Durante pouco mais de cinco horas, três traficantes mantiveram pai e filha reféns na Favela do Aço, em Santa Cruz, Zona Oeste do Rio, mas acabaram se entregando após tensa negociação com policiais do Batalhão de Operações Especiais (Bope).
Fábio Luiz Justino de Ávila, o Barriga, apontado como gerente do tráfico de drogas na comunidade; Wallace de Souza dos Santos, 22 anos; e Ricardo Souza de Vasconcelos, 21, invadiram a residência do barbeiro Cosme da Conceição Casemiro, 36, para tentar escapar de cerco feito por oito policiais do 27ª BPM (Santa Cruz), por volta das 11h. Barriga chegou a usar a filha de Cosme, de apenas 13 anos, como escudo.
Esposas na negociação
A PM chamou negociadores e atiradores de elite do Bope, mas por volta das 14h o clima ficou tenso, quando os bandidos exigiram a presença da imprensa para libertar os reféns. Para tentar a rendição do trio, as mulheres de Barriga, Lúcia Irene Funes de Ávila, 26, e de Ricardo, Bruna Rosalina Nunes, 21, entraram na casa, mas acabaram sendo também mantidas como reféns.
O drama só acabou às 16h, com a rendição dos bandidos, quando a mulher de Wallace, Natália Martins, 21, que está grávida de cinco meses de gêmeos, chegou ao local. Com o trio, havia dois radiotransmissores, dois celulares, duas pistolas e 1.245 papelotes de cocaína.
Bope engole o Jacaré
Os polícias Civil e Militar fizeram ontem operações de combate ao tráfico de drogas no Morro do Urubu, em Pilares, e na Favela do Jacarezinho, no Jacaré, ambas na Zona Norte do Rio. Dois bandidos morreram em confronto, e drogas, munição e arma foram apreendidas.
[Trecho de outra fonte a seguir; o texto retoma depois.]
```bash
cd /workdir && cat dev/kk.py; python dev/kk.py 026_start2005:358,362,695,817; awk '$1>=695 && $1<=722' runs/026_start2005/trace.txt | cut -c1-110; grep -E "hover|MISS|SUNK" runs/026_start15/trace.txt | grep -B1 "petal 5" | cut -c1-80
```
Os PMs do Batalhão de Operações Especiais (Bope) chegaram cedo ao Jacarezinho, que é dominado pela facção Comando Vermelho (CV), e houve intenso tiroteio. A operação durou mais de seis horas. Muitas mães evitaram levar seus filhos para a escola, e motoristas que passavam pela Avenida Dom Hélder Câmara chegaram a voltar de marcha a ré para evitar passar próximo ao confronto.
Na Avenida Esperança, os policiais apreenderam 487 pedras de crack, 1.800 trouxinhas de maconha e 25 sacolés de cocaína. Havia ainda folhas impressas com a fotografia do jogador de futebol Ronaldo - os traficantes usaram o nome do Fenômeno para apelidar a carga de crack que é vendida na favela.
Na localidade conhecida como Praça 15, os policiais encontraram um grupo de bandidos, e o gerente do tráfico no Jacarezinho, identificado apenas como Magrinho, foi morto em troca de tiros. Com ele, os policiais apreenderam uma pistola. Os criminosos que conseguiram fugir abandonaram um colete à prova de balas camuflado, material para embalar drogas e 13 cápsulas para pistola calibre 9 mm.
Já o Morro do Urubu foi alvo de operação pela Delegacia de Combate às Drogas (Dcod), que ocupou parte da favela e apreendeu mil pedras de crack, um quilo da droga em sua forma bruta e 600 papelotes de cocaína, além de 50 munições de metralhadora ponto 30, capazes de perfurar o Caveirão.